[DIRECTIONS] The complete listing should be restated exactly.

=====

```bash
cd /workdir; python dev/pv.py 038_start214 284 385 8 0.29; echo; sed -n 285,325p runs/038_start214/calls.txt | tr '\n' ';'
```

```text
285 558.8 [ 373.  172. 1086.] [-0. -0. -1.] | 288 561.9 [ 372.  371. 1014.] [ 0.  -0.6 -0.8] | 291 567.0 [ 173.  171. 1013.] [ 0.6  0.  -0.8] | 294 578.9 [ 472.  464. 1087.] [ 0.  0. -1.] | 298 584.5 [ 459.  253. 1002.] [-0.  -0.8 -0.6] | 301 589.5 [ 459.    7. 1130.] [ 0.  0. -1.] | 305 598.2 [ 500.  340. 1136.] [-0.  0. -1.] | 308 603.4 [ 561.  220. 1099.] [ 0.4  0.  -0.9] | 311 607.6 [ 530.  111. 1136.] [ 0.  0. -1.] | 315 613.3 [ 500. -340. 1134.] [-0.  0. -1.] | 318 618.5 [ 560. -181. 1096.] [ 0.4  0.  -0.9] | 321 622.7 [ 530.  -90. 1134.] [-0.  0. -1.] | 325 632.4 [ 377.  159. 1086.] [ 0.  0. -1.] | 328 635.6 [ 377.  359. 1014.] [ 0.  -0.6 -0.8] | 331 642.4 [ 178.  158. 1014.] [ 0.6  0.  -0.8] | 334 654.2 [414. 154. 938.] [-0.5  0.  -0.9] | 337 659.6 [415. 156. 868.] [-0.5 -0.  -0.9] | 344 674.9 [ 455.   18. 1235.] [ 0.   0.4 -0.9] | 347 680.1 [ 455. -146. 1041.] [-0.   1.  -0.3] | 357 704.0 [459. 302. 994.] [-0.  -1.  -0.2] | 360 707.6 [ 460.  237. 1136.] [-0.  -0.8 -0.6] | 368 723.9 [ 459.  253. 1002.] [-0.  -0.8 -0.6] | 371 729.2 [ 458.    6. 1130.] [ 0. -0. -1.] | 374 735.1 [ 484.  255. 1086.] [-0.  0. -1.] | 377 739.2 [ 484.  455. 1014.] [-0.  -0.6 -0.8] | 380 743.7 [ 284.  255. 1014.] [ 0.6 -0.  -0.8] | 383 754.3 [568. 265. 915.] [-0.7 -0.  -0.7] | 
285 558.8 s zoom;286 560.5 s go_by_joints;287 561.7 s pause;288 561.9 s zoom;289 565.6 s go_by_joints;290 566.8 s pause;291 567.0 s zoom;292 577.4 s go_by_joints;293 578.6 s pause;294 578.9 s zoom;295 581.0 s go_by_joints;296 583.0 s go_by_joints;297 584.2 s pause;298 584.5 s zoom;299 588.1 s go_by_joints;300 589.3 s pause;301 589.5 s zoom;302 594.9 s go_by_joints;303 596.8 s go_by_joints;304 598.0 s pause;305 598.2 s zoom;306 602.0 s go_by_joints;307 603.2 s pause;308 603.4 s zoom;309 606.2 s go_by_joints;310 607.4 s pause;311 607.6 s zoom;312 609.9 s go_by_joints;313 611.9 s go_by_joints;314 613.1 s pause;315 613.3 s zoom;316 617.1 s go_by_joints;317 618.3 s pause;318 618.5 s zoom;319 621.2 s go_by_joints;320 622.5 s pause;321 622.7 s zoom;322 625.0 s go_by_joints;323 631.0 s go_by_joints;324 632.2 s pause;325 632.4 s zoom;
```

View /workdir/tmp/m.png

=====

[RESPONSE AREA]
```bash
cd /workdir; python dev/pv.py 038_start214 284 385 8 0.29; echo; sed -n 285,325p runs/038_start214/calls.txt | tr '\n' ';'
```

```text
285 558.8 [ 373.  172. 1086.] [-0. -0. -1.] | 288 561.9 [ 372.  371. 1014.] [ 0.  -0.6 -0.8] | 291 567.0 [ 173.  171. 1013.] [ 0.6  0.  -0.8] | 294 578.9 [ 472.  464. 1087.] [ 0.  0. -1.] | 298 584.5 [ 459.  253. 1002.] [-0.  -0.8 -0.6] | 301 589.5 [ 459.    7. 1130.] [ 0.  0. -1.] | 305 598.2 [ 500.  340. 1136.] [-0.  0. -1.] | 308 603.4 [ 561.  220. 1099.] [ 0.4  0.  -0.9] | 311 607.6 [ 530.  111. 1136.] [ 0.  0. -1.] | 315 613.3 [ 500. -340. 1134.] [-0.  0. -1.] | 318 618.5 [ 560. -181. 1096.] [ 0.4  0.  -0.9] | 321 622.7 [ 530.  -90. 1134.] [-0.  0. -1.] | 325 632.4 [ 377.  159. 1086.] [ 0.  0. -1.] | 328 635.6 [ 377.  359. 1014.] [ 0.  -0.6 -0.8] | 331 642.4 [ 178.  158. 1014.] [ 0.6  0.  -0.8] | 334 654.2 [414. 154. 938.] [-0.5  0.  -0.9] | 337 659.6 [415. 156. 868.] [-0.5 -0.  -0.9] | 344 674.9 [ 455.   18. 1235.] [ 0.   0.4 -0.9] | 347 680.1 [ 455. -146. 1041.] [-0.   1.  -0.3] | 357 704.0 [459. 302. 994.] [-0.  -1.  -0.2] | 360 707.6 [ 460.  237. 1136.] [-0.  -0.8 -0.6] | 368 723.9 [ 459.  253. 1002.] [-0.  -0.8 -0.6] | 371 729.2 [ 458.    6. 1130.] [ 0. -0. -1.] | 374 735.1 [ 484.  255. 1086.] [-0.  0. -1.] | 377 739.2 [ 484.  455. 1014.] [-0.  -0.6 -0.8] | 380 743.7 [ 284.  255. 1014.] [ 0.6 -0.  -0.8] | 383 754.3 [568. 265. 915.] [-0.7 -0.  -0.7] | 
285 558.8 s zoom;286 560.5 s go_by_joints;287 561.7 s pause;288 561.9 s zoom;289 565.6 s go_by_joints;290 566.8 s pause;291 567.0 s zoom;292 577.4 s go_by_joints;293 578.6 s pause;294 578.9 s zoom;295 581.0 s go_by_joints;296 583.0 s go_by_joints;297 584.2 s pause;298 584.5 s zoom;299 588.1 s go_by_joints;300 589.3 s pause;301 589.5 s zoom;302 594.9 s go_by_joints;303 596.8 s go_by_joints;304 598.0 s pause;305 598.2 s zoom;306 602.0 s go_by_joints;307 603.2 s pause;308 603.4 s zoom;309 606.2 s go_by_joints;310 607.4 s pause;311 607.6 s zoom;312 609.9 s go_by_joints;313 611.9 s go_by_joints;314 613.1 s pause;315 613.3 s zoom;316 617.1 s go_by_joints;317 618.3 s pause;318 618.5 s zoom;319 621.2 s go_by_joints;320 622.5 s pause;321 622.7 s zoom;322 625.0 s go_by_joints;323 631.0 s go_by_joints;324 632.2 s pause;325 632.4 s zoom;
```

View /workdir/tmp/m.png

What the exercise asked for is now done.